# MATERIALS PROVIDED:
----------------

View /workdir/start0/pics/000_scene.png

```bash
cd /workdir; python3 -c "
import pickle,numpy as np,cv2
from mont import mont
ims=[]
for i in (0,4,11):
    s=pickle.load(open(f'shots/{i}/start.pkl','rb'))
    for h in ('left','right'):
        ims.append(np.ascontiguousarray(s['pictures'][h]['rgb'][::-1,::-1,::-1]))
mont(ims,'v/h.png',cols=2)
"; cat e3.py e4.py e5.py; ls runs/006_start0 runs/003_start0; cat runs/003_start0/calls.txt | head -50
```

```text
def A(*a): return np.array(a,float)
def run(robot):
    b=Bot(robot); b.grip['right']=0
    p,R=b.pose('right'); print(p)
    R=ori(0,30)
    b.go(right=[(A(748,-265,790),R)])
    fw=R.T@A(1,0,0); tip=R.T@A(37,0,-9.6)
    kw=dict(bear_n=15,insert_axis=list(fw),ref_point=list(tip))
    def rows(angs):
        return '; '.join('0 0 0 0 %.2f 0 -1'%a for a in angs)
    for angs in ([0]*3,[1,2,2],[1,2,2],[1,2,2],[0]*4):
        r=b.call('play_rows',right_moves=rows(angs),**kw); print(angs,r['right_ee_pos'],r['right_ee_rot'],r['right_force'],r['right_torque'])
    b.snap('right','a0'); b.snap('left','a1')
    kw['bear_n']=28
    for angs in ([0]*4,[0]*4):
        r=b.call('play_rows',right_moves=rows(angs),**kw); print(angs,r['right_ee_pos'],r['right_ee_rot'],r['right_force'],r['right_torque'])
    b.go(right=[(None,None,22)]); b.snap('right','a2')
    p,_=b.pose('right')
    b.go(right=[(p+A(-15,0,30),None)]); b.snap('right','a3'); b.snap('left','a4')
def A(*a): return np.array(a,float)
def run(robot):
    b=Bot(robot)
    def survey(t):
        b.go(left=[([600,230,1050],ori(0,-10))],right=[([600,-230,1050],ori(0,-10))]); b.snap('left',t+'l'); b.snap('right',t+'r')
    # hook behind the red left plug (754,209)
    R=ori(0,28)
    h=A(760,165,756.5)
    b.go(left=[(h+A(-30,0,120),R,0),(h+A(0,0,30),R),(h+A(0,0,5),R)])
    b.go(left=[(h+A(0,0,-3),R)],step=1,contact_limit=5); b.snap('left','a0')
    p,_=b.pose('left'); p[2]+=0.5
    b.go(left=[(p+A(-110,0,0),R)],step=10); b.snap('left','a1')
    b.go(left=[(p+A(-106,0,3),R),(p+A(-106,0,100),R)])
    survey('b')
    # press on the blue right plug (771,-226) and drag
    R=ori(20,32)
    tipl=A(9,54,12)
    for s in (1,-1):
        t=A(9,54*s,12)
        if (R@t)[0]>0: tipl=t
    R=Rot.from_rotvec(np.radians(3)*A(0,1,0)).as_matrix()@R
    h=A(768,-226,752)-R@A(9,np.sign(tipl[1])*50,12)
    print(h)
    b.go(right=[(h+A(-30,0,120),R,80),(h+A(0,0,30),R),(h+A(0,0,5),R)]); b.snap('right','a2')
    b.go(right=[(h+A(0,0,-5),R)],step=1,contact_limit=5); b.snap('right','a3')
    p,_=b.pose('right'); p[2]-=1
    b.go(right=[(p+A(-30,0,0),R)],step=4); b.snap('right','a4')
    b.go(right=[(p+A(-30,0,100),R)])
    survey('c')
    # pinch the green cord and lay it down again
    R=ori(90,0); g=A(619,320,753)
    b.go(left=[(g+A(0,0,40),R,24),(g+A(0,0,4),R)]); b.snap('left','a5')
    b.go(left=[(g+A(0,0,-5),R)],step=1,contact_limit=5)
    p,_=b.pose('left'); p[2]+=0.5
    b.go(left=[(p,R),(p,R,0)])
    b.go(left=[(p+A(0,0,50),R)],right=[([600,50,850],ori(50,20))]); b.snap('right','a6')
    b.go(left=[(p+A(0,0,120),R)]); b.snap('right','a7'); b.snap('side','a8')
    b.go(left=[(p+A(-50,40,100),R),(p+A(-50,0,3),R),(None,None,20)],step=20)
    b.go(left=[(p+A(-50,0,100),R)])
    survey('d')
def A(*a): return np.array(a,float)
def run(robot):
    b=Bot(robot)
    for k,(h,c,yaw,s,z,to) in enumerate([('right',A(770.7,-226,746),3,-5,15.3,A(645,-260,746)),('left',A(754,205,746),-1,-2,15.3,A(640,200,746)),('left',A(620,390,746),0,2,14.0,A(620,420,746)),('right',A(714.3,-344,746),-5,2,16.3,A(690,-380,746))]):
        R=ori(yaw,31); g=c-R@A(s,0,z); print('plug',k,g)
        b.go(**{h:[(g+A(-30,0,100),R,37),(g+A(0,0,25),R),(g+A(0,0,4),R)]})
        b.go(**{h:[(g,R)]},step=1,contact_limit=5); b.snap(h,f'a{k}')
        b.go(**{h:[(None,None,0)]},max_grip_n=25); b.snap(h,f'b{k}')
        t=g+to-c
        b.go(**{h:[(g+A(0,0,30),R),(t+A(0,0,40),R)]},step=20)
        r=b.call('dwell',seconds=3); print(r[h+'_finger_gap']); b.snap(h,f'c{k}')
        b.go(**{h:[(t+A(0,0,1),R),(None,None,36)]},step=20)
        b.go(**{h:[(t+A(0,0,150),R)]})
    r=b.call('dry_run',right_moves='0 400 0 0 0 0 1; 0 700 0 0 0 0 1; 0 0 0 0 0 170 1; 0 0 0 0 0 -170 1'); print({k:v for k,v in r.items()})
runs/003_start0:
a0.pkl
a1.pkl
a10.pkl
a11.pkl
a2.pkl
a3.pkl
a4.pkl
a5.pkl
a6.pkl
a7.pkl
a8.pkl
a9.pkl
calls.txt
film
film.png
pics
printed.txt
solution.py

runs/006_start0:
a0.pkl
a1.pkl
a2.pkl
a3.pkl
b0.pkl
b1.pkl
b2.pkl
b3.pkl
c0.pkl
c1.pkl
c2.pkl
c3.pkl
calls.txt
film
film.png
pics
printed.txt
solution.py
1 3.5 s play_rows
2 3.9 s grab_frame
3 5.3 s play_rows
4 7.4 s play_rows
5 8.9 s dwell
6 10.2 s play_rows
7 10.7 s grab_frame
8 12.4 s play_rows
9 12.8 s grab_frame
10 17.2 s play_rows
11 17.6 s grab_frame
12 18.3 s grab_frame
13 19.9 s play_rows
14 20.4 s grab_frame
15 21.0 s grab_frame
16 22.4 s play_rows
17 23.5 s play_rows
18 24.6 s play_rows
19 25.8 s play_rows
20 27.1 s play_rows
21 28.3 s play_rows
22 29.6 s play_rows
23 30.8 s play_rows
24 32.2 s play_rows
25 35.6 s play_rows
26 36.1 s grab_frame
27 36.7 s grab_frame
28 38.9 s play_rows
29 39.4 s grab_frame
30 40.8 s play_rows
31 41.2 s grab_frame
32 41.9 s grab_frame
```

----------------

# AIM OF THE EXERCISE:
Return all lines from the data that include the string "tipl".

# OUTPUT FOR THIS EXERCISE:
    tipl=A(9,54,12)
        if (R@t)[0]>0: tipl=t
    h=A(768,-226,752)-R@A(9,np.sign(tipl[1])*50,12)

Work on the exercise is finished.